One Earth’s “Species of the Week” series highlights the flagship species of each of the 844 unique ecoregions contained within Earth’s bioregions.
Deep in the mountainous rainforest of Cameroon and Nigeria, living amongst the bamboo thickets and vast Cross River is a species unknown to science until the early 20th century. The Cross River lowland gorilla is the most secluded of all the gorilla species, and with a population of only around 250-300 individuals, it is considered the world’s rarest great ape.
The genus Gorilla is divided into two species, the eastern and western gorilla. Eastern gorillas include the subspecies of the mountain gorilla and eastern lowland gorilla, or Grauer’s gorilla. Western gorillas include the subspecies of the western lowland gorilla and the Cross River lowland gorilla.
What separates the Cross River gorilla from its western lowland gorilla cousin is noticeably smaller stature, skulls, and tooth measurements. However, the Cross River gorilla males can still have a height of 175 cm (5 ft 9 in) and weigh up to 200 kg (440 lb). Females are slightly smaller, with a height of 140 cm (4 ft 7 in) and a weight of 100 kg (220 lb).

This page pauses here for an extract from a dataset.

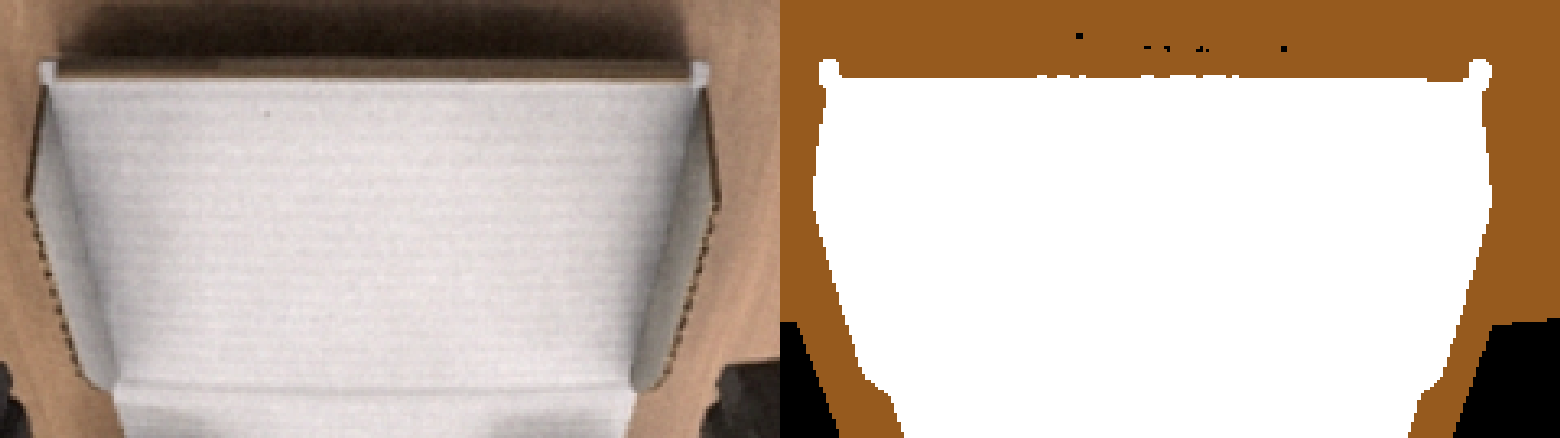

A distinct behavior of Cross River gorillas is how they nest. From April through November, Cross River gorillas are more likely to build their nests within a tree due to the wet season. In the dry season, from November on, they are more likely to build nests on the ground.
Their diet also is greatly influenced by the season. Cross River lowland gorillas prefer fruit, but as the dry season creates scarcity, they will eat vegetation, liana, and tree bark. Both sources of food play an essential role in the tropical forests in which they live.
When eating fruit, Cross River lowland gorillas help disperse seeds in their droppings throughout the forests. As their diet shifts to vegetation and bark, they help prune the rainforest and make room for those new seedlings to grow.
Groups of Cross River gorillas comprise one dominant male, several females, and their offspring. Little is known about their reproduction, but most biologists agree that the gestation period is similar to the other gorillas between 8.5 – 9 months. Females feed and take care of their young during the initial years of their life.
Research suggests that only 11 groups of Cross River gorillas are known to exist today. Due to habitat loss by human encroachment and the animal’s wariness of people, these gorillas are being driven even further into isolated areas.
This confinement puts the population at risk as they lose genetic diversity resulting in inbreeding and a high infant mortality rate. Estimates suggest that there are less than 200 mature Cross River gorillas with 50-100 adolescents.
The best way to protect Cross River lowland gorillas is to conserve their habitat. By safeguarding the current rainforest and replanting areas that have been degraded by deforestation, Cross River gorillas can be free to roam, breed, and perhaps one day lose their title of “world’s rarest great ape.”